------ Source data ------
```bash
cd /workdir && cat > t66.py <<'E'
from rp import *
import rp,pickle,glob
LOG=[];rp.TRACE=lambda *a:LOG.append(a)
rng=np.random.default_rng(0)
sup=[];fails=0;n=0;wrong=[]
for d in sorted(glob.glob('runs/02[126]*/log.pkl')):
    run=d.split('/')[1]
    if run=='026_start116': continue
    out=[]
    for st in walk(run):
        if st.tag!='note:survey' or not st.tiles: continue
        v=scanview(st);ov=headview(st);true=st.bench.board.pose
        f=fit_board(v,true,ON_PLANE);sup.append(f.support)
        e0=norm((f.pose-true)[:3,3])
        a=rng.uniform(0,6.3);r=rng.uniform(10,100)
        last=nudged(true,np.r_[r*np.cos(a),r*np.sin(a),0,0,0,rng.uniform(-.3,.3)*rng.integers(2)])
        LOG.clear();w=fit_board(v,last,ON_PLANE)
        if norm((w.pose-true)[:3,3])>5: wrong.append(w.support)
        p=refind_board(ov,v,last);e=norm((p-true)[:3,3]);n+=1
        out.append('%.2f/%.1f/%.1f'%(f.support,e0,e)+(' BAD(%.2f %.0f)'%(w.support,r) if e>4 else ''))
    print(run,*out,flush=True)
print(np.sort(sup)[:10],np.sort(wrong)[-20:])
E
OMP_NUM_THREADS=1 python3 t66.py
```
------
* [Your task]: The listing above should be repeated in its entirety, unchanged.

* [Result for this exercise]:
```bash
cd /workdir && cat > t66.py <<'E'
from rp import *
import rp,pickle,glob
LOG=[];rp.TRACE=lambda *a:LOG.append(a)
rng=np.random.default_rng(0)
sup=[];fails=0;n=0;wrong=[]
for d in sorted(glob.glob('runs/02[126]*/log.pkl')):
    run=d.split('/')[1]
    if run=='026_start116': continue
    out=[]
    for st in walk(run):
        if st.tag!='note:survey' or not st.tiles: continue
        v=scanview(st);ov=headview(st);true=st.bench.board.pose
        f=fit_board(v,true,ON_PLANE);sup.append(f.support)
        e0=norm((f.pose-true)[:3,3])
        a=rng.uniform(0,6.3);r=rng.uniform(10,100)
        last=nudged(true,np.r_[r*np.cos(a),r*np.sin(a),0,0,0,rng.uniform(-.3,.3)*rng.integers(2)])
        LOG.clear();w=fit_board(v,last,ON_PLANE)
        if norm((w.pose-true)[:3,3])>5: wrong.append(w.support)
        p=refind_board(ov,v,last);e=norm((p-true)[:3,3]);n+=1
        out.append('%.2f/%.1f/%.1f'%(f.support,e0,e)+(' BAD(%.2f %.0f)'%(w.support,r) if e>4 else ''))
    print(run,*out,flush=True)
print(np.sort(sup)[:10],np.sort(wrong)[-20:])
E
OMP_NUM_THREADS=1 python3 t66.py
```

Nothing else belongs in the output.